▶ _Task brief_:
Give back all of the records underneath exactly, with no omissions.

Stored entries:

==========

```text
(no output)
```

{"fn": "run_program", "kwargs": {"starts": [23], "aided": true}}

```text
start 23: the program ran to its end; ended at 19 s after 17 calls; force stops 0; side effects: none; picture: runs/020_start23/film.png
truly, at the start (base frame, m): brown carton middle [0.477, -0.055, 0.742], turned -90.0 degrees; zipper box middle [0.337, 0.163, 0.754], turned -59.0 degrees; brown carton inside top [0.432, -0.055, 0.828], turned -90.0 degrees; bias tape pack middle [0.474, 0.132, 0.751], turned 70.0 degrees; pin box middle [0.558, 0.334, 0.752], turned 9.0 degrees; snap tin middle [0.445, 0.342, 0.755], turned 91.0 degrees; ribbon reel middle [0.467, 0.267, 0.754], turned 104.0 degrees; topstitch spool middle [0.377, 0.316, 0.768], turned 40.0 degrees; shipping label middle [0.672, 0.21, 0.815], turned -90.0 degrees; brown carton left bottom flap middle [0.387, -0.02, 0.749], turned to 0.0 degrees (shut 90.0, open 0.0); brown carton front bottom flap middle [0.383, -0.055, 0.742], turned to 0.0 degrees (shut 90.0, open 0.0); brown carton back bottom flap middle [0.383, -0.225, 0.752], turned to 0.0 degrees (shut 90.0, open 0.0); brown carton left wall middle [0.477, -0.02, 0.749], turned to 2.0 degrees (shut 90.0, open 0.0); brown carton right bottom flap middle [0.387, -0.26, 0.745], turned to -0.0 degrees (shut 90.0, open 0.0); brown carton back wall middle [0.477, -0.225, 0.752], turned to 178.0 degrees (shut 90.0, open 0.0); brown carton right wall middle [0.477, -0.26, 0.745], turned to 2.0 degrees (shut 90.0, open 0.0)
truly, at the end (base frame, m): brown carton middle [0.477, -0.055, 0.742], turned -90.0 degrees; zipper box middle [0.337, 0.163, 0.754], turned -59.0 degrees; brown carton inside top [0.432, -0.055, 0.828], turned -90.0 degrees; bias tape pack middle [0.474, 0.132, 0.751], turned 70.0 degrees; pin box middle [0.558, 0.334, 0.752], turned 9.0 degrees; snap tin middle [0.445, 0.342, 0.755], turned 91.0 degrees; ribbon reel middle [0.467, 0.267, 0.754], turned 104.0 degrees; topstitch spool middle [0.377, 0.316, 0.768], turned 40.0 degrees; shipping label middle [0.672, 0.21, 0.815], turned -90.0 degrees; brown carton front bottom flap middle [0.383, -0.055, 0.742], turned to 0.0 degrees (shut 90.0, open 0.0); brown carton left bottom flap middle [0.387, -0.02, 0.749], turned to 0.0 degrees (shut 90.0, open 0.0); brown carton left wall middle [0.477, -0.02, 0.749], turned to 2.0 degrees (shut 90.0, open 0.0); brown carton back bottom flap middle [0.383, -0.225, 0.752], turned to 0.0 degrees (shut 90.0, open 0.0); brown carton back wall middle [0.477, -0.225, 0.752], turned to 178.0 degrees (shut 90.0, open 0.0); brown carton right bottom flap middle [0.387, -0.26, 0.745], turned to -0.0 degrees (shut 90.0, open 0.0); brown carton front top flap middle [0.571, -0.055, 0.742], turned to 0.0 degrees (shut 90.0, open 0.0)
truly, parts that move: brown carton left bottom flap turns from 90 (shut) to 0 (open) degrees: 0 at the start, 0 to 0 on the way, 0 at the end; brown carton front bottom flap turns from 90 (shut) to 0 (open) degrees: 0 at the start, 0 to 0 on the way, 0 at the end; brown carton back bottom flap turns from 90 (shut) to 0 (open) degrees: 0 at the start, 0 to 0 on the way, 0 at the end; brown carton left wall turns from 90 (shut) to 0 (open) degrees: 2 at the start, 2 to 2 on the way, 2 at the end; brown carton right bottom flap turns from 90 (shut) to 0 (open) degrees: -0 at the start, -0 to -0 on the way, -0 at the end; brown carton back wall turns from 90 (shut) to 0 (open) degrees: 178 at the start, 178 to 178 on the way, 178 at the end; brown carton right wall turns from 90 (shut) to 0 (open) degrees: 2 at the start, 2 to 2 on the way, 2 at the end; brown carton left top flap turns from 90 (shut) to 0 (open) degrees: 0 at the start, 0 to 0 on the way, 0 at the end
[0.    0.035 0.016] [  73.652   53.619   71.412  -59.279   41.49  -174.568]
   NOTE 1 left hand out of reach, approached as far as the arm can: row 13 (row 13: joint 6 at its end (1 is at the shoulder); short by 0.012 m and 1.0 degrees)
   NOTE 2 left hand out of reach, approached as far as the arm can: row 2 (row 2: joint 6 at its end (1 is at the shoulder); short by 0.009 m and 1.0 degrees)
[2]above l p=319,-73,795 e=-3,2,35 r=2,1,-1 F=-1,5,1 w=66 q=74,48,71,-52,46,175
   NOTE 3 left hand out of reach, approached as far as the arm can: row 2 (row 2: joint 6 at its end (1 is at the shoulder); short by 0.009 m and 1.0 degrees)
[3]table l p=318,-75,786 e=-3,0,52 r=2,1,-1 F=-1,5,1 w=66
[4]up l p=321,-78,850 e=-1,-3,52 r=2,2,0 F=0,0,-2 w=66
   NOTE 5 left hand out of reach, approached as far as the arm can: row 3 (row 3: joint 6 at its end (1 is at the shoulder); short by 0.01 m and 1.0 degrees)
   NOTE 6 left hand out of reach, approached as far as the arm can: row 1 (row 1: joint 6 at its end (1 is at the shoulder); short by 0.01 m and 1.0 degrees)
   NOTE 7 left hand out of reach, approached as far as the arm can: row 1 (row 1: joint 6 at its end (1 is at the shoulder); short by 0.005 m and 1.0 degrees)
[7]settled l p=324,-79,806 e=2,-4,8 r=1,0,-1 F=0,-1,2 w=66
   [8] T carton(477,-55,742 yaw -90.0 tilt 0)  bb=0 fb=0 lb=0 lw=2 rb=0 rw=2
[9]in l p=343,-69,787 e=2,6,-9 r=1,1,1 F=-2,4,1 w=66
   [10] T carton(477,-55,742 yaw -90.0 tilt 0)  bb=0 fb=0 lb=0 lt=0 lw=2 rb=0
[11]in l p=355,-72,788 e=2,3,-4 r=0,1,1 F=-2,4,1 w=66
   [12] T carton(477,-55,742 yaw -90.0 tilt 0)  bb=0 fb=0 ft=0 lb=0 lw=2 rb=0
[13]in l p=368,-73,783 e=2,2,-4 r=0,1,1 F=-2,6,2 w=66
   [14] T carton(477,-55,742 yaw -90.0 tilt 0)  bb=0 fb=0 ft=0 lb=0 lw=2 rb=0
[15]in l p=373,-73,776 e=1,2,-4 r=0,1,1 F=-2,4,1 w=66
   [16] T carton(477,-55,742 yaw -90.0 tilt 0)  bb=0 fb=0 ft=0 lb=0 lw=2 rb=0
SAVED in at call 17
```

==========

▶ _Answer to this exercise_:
```text
(no output)
```

{"fn": "run_program", "kwargs": {"starts": [23], "aided": true}}

```text
start 23: the program ran to its end; ended at 19 s after 17 calls; force stops 0; side effects: none; picture: runs/020_start23/film.png
truly, at the start (base frame, m): brown carton middle [0.477, -0.055, 0.742], turned -90.0 degrees; zipper box middle [0.337, 0.163, 0.754], turned -59.0 degrees; brown carton inside top [0.432, -0.055, 0.828], turned -90.0 degrees; bias tape pack middle [0.474, 0.132, 0.751], turned 70.0 degrees; pin box middle [0.558, 0.334, 0.752], turned 9.0 degrees; snap tin middle [0.445, 0.342, 0.755], turned 91.0 degrees; ribbon reel middle [0.467, 0.267, 0.754], turned 104.0 degrees; topstitch spool middle [0.377, 0.316, 0.768], turned 40.0 degrees; shipping label middle [0.672, 0.21, 0.815], turned -90.0 degrees; brown carton left bottom flap middle [0.387, -0.02, 0.749], turned to 0.0 degrees (shut 90.0, open 0.0); brown carton front bottom flap middle [0.383, -0.055, 0.742], turned to 0.0 degrees (shut 90.0, open 0.0); brown carton back bottom flap middle [0.383, -0.225, 0.752], turned to 0.0 degrees (shut 90.0, open 0.0); brown carton left wall middle [0.477, -0.02, 0.749], turned to 2.0 degrees (shut 90.0, open 0.0); brown carton right bottom flap middle [0.387, -0.26, 0.745], turned to -0.0 degrees (shut 90.0, open 0.0); brown carton back wall middle [0.477, -0.225, 0.752], turned to 178.0 degrees (shut 90.0, open 0.0); brown carton right wall middle [0.477, -0.26, 0.745], turned to 2.0 degrees (shut 90.0, open 0.0)
truly, at the end (base frame, m): brown carton middle [0.477, -0.055, 0.742], turned -90.0 degrees; zipper box middle [0.337, 0.163, 0.754], turned -59.0 degrees; brown carton inside top [0.432, -0.055, 0.828], turned -90.0 degrees; bias tape pack middle [0.474, 0.132, 0.751], turned 70.0 degrees; pin box middle [0.558, 0.334, 0.752], turned 9.0 degrees; snap tin middle [0.445, 0.342, 0.755], turned 91.0 degrees; ribbon reel middle [0.467, 0.267, 0.754], turned 104.0 degrees; topstitch spool middle [0.377, 0.316, 0.768], turned 40.0 degrees; shipping label middle [0.672, 0.21, 0.815], turned -90.0 degrees; brown carton front bottom flap middle [0.383, -0.055, 0.742], turned to 0.0 degrees (shut 90.0, open 0.0); brown carton left bottom flap middle [0.387, -0.02, 0.749], turned to 0.0 degrees (shut 90.0, open 0.0); brown carton left wall middle [0.477, -0.02, 0.749], turned to 2.0 degrees (shut 90.0, open 0.0); brown carton back bottom flap middle [0.383, -0.225, 0.752], turned to 0.0 degrees (shut 90.0, open 0.0); brown carton back wall middle [0.477, -0.225, 0.752], turned to 178.0 degrees (shut 90.0, open 0.0); brown carton right bottom flap middle [0.387, -0.26, 0.745], turned to -0.0 degrees (shut 90.0, open 0.0); brown carton front top flap middle [0.571, -0.055, 0.742], turned to 0.0 degrees (shut 90.0, open 0.0)
truly, parts that move: brown carton left bottom flap turns from 90 (shut) to 0 (open) degrees: 0 at the start, 0 to 0 on the way, 0 at the end; brown carton front bottom flap turns from 90 (shut) to 0 (open) degrees: 0 at the start, 0 to 0 on the way, 0 at the end; brown carton back bottom flap turns from 90 (shut) to 0 (open) degrees: 0 at the start, 0 to 0 on the way, 0 at the end; brown carton left wall turns from 90 (shut) to 0 (open) degrees: 2 at the start, 2 to 2 on the way, 2 at the end; brown carton right bottom flap turns from 90 (shut) to 0 (open) degrees: -0 at the start, -0 to -0 on the way, -0 at the end; brown carton back wall turns from 90 (shut) to 0 (open) degrees: 178 at the start, 178 to 178 on the way, 178 at the end; brown carton right wall turns from 90 (shut) to 0 (open) degrees: 2 at the start, 2 to 2 on the way, 2 at the end; brown carton left top flap turns from 90 (shut) to 0 (open) degrees: 0 at the start, 0 to 0 on the way, 0 at the end
[0.    0.035 0.016] [  73.652   53.619   71.412  -59.279   41.49  -174.568]
   NOTE 1 left hand out of reach, approached as far as the arm can: row 13 (row 13: joint 6 at its end (1 is at the shoulder); short by 0.012 m and 1.0 degrees)
   NOTE 2 left hand out of reach, approached as far as the arm can: row 2 (row 2: joint 6 at its end (1 is at the shoulder); short by 0.009 m and 1.0 degrees)
[2]above l p=319,-73,795 e=-3,2,35 r=2,1,-1 F=-1,5,1 w=66 q=74,48,71,-52,46,175
   NOTE 3 left hand out of reach, approached as far as the arm can: row 2 (row 2: joint 6 at its end (1 is at the shoulder); short by 0.009 m and 1.0 degrees)
[3]table l p=318,-75,786 e=-3,0,52 r=2,1,-1 F=-1,5,1 w=66
[4]up l p=321,-78,850 e=-1,-3,52 r=2,2,0 F=0,0,-2 w=66
   NOTE 5 left hand out of reach, approached as far as the arm can: row 3 (row 3: joint 6 at its end (1 is at the shoulder); short by 0.01 m and 1.0 degrees)
   NOTE 6 left hand out of reach, approached as far as the arm can: row 1 (row 1: joint 6 at its end (1 is at the shoulder); short by 0.01 m and 1.0 degrees)
   NOTE 7 left hand out of reach, approached as far as the arm can: row 1 (row 1: joint 6 at its end (1 is at the shoulder); short by 0.005 m and 1.0 degrees)
[7]settled l p=324,-79,806 e=2,-4,8 r=1,0,-1 F=0,-1,2 w=66
   [8] T carton(477,-55,742 yaw -90.0 tilt 0)  bb=0 fb=0 lb=0 lw=2 rb=0 rw=2
[9]in l p=343,-69,787 e=2,6,-9 r=1,1,1 F=-2,4,1 w=66
   [10] T carton(477,-55,742 yaw -90.0 tilt 0)  bb=0 fb=0 lb=0 lt=0 lw=2 rb=0
[11]in l p=355,-72,788 e=2,3,-4 r=0,1,1 F=-2,4,1 w=66
   [12] T carton(477,-55,742 yaw -90.0 tilt 0)  bb=0 fb=0 ft=0 lb=0 lw=2 rb=0
[13]in l p=368,-73,783 e=2,2,-4 r=0,1,1 F=-2,6,2 w=66
   [14] T carton(477,-55,742 yaw -90.0 tilt 0)  bb=0 fb=0 ft=0 lb=0 lw=2 rb=0
[15]in l p=373,-73,776 e=1,2,-4 r=0,1,1 F=-2,4,1 w=66
   [16] T carton(477,-55,742 yaw -90.0 tilt 0)  bb=0 fb=0 ft=0 lb=0 lw=2 rb=0
SAVED in at call 17
```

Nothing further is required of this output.